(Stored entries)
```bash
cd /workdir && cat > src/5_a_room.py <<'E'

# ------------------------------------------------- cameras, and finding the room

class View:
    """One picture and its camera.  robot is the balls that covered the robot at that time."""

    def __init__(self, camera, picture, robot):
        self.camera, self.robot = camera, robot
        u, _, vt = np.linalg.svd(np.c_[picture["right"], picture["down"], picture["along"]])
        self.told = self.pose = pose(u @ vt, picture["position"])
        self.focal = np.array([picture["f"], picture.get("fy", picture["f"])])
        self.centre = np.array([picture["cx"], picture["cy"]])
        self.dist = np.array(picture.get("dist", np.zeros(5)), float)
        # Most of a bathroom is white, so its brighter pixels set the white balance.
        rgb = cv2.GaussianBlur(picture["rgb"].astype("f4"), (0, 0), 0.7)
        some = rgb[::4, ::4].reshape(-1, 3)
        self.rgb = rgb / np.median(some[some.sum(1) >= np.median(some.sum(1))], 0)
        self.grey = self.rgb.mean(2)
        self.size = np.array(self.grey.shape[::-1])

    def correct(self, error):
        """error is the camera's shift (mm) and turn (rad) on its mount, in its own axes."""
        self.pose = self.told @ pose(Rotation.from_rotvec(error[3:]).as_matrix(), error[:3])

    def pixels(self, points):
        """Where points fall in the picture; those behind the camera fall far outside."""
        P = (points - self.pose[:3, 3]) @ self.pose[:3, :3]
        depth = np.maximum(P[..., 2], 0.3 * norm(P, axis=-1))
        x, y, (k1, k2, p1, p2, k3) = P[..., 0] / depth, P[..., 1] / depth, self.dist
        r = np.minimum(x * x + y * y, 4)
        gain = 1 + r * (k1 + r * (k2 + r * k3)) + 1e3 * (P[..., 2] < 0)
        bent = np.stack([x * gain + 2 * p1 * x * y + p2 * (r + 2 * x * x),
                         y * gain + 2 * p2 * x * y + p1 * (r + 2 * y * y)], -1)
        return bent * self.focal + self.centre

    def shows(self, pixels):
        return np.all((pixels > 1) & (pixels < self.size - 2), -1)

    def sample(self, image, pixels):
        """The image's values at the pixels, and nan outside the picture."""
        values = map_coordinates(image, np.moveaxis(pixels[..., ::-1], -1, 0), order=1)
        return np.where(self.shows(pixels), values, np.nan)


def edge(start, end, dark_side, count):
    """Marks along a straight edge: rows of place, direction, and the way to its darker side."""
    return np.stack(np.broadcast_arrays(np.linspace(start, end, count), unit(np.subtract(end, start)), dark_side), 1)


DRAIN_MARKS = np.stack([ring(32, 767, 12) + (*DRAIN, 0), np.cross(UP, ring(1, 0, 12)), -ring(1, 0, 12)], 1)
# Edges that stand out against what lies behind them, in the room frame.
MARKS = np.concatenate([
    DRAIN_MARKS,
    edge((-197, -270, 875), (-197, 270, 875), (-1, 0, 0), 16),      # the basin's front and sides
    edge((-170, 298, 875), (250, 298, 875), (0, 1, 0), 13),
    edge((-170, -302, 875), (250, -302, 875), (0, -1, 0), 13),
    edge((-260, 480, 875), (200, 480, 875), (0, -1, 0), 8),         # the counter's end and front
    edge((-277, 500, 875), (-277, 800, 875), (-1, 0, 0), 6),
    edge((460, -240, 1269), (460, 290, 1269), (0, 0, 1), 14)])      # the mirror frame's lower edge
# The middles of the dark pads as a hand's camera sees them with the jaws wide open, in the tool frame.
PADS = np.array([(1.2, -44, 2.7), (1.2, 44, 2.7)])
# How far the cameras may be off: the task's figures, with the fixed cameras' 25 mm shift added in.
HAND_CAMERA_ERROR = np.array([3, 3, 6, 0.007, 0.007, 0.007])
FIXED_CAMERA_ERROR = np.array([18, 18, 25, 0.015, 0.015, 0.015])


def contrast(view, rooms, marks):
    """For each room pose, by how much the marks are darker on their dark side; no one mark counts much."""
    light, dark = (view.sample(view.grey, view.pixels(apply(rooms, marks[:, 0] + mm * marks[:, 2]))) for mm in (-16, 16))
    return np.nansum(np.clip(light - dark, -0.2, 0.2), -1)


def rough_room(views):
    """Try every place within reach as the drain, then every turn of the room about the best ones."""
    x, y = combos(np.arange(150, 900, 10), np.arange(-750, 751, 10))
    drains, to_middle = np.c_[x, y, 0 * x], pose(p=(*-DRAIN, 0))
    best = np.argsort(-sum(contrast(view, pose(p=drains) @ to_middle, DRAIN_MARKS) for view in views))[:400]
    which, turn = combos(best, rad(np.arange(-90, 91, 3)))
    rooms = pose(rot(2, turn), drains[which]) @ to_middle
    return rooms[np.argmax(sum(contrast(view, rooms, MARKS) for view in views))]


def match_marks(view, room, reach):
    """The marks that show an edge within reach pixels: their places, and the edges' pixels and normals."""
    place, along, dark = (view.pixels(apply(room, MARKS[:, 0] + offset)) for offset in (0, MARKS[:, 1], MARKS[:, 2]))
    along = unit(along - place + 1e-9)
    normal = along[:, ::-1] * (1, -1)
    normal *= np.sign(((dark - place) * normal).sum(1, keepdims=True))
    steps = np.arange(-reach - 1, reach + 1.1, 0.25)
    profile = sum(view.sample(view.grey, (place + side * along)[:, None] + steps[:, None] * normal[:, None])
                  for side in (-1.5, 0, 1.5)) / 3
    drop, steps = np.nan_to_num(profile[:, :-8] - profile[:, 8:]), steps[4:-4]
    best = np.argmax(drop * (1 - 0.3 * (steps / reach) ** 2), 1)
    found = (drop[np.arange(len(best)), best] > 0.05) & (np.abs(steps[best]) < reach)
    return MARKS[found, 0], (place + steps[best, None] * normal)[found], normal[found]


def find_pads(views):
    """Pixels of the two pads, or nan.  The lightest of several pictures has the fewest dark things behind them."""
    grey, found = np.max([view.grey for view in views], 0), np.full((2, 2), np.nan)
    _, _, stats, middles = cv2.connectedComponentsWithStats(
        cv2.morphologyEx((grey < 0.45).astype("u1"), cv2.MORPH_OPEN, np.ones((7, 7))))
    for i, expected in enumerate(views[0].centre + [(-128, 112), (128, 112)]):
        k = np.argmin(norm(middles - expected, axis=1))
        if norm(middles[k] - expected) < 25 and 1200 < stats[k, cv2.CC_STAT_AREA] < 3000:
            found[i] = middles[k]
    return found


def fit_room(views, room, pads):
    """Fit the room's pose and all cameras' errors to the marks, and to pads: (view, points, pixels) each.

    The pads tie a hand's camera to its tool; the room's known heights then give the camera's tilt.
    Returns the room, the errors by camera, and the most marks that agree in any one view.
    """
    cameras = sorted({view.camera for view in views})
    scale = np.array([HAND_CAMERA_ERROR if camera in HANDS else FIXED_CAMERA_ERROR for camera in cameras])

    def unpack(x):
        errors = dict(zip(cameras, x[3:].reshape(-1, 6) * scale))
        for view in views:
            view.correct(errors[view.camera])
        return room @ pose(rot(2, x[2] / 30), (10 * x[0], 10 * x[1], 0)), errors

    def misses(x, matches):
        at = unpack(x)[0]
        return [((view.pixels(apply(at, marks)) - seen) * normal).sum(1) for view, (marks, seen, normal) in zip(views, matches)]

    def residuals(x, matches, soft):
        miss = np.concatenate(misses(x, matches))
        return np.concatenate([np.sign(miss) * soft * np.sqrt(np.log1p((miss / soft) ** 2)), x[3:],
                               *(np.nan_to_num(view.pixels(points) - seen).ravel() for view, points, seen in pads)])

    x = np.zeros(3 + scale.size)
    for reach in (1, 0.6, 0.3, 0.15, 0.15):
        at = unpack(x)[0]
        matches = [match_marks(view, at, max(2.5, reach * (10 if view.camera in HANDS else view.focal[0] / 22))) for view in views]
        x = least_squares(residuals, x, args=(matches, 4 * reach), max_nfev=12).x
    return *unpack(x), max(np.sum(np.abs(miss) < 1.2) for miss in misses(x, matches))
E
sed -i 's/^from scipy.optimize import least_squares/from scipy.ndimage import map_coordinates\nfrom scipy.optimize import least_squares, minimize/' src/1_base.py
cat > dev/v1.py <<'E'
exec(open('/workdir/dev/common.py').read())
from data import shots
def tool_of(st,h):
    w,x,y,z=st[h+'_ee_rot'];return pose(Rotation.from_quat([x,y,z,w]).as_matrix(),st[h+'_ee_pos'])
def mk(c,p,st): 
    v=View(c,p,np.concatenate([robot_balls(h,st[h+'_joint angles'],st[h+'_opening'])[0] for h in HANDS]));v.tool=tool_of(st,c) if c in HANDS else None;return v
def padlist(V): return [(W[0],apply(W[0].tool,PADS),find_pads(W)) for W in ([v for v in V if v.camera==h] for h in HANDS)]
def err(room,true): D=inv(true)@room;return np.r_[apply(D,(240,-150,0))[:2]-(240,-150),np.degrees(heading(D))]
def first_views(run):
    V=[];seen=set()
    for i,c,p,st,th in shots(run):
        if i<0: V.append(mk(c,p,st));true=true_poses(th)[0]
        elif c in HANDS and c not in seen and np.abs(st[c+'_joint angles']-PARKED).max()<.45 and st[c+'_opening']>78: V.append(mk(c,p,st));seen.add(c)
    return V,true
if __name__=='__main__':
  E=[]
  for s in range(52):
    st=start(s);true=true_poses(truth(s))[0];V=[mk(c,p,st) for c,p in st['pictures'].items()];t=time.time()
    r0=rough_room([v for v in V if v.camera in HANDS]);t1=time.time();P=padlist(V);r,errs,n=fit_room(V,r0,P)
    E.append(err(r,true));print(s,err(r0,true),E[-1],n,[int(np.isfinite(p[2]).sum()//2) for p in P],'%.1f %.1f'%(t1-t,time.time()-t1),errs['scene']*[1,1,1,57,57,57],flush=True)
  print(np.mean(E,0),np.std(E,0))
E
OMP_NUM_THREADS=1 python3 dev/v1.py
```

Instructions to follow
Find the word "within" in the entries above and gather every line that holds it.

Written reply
    """Try every place within reach as the drain, then every turn of the room about the best ones."""
    """The marks that show an edge within reach pixels: their places, and the edges' pixels and normals."""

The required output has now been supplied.